Kaçmak

703 30 10
                                    

Merhaba arkadaşlar. 2 haftadır. Yeni bölüm yazamıyorum. Ama tam gaz devam artık :) Lutfen voteları arttıralım. Multimedia'da Soykan var :D

"I-ım nasıl söylerim bilemiyorum ama Şafak galiba ben senden hoşlanıyorum. Biliyorum daha tanışalı bir hafta oldu. Ve sen ortama,İzmir'e, alışabildin mi bilmiyorum. Ama sana karşı birşeyler hissediyorum. Ve bu hissinde gerçek ve kuvvetli olduğunu düşünüyorum. Senden hoşlanıyorum Şafak. Benim sevgilim olur musun Şafak ? "
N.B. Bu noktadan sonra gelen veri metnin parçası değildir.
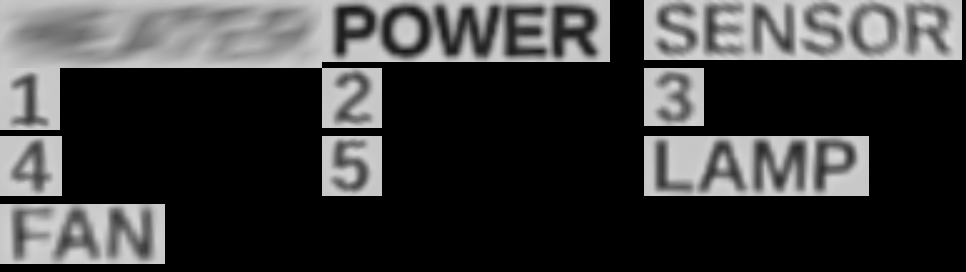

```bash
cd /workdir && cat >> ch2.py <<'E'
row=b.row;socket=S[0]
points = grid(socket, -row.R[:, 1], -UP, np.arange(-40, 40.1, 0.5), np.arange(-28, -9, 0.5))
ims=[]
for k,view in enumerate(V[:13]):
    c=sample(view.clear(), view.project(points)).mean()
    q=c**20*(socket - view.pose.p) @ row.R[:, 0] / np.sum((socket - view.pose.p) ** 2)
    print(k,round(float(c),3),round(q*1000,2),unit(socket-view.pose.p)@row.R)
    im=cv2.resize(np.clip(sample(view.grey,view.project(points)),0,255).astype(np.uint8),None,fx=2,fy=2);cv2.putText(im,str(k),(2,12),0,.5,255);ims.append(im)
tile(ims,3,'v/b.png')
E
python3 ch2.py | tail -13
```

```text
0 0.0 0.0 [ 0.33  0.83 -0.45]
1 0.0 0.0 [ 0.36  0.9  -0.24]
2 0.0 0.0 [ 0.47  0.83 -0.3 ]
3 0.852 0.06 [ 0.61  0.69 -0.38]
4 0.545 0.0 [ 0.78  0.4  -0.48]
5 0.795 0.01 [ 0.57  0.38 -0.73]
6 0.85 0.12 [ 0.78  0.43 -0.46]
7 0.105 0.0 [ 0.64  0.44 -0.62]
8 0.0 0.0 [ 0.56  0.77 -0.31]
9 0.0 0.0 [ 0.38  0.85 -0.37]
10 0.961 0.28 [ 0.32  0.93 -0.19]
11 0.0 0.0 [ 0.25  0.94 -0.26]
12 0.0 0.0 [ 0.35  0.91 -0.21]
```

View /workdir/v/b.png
Neler söylüyordu bu ya ? İzmir'e taşındığımız ilk günlerden beri beni dikizleyen yakışıklı Çocuk Soykan benim sevgilim olur musun dedi. Ben ne diycem şimdi. Serap haklı çıktı. Ya ben hoşlanıyor muyum Soykan'dan ? daha olanları unutamafan başka biriyle birlikte olmak bana iyi gelir mi ? Kafamda bir sürü soru varken bunu yanıtlayamazdım. Şuan tek ihtiyacım olan şey şarkı söylemekti. Kendimi ne zaman kötü hissetsem böyle yaparım. Ama bu sefer iyi gelecek mi emin değilim. Şuan yapmam gerekenin ne olduğunu bilmiyorum. Kaçmam lazımdı. Ve öyle de yaptım. Topuklularım yüzünden tökezlememe rağmen arkama bakmadan kaçtım. Çünkü kaldaydım ikimizden birinin kalbi çok fena kırılacaktı. Ve o kişide büyük ihtimalle Soykan olurdu. İnsanları incitmekten hoşlanmam. Ya sonra nolcaktı ? 5 gün boyunca suratına bakmadan mı yürüyecektim ? Havuzda,restaurantta sanki o yokmuş gibi mi davranıcaktım ? Peki ya İzmir'e dönünce ? Onu görmemek için camımı,perdemi hep kapalı mı tutucaktım ? Kafam gerçekten çok karışıktı. Odaya geldiğimde topukları kopmak üzere olan topuklularımı yere fırlatıp yatağımın içine girdim ve hüngür hüngür ağlamaya başladım. Kendimi gerçekten çok kötü hissediyordum. Telefonum çalmaya başladı. Soykan yazısını görünce ağlamam haykırışlara dönüştü. Sim kartını çıkarıp yere attım. Moralim iyice bozulmuştu. Yapmam gereken şeyi hatırladim ve bilgisayarı açıp youtube a girdim. Demi Lovato - Skyscraper'ı açtım ve söylemeye başladım. Bu şarkı ne zaman kendimi kötü hissetsem hemen moralimi düzeltirdi. Şarkının nakaratında odanın içinde Serap'ın olmadığını fark ettim. Kapıya doğru bakmamla Soykan'ı gözleri dolu dolu görmem bir oldu ? Ağlayacak gibi bakıyordu. Benim için mi ağlayacaktı yoksa kendi için mi ? Bana doğru yürüdü ve beni kucakladı.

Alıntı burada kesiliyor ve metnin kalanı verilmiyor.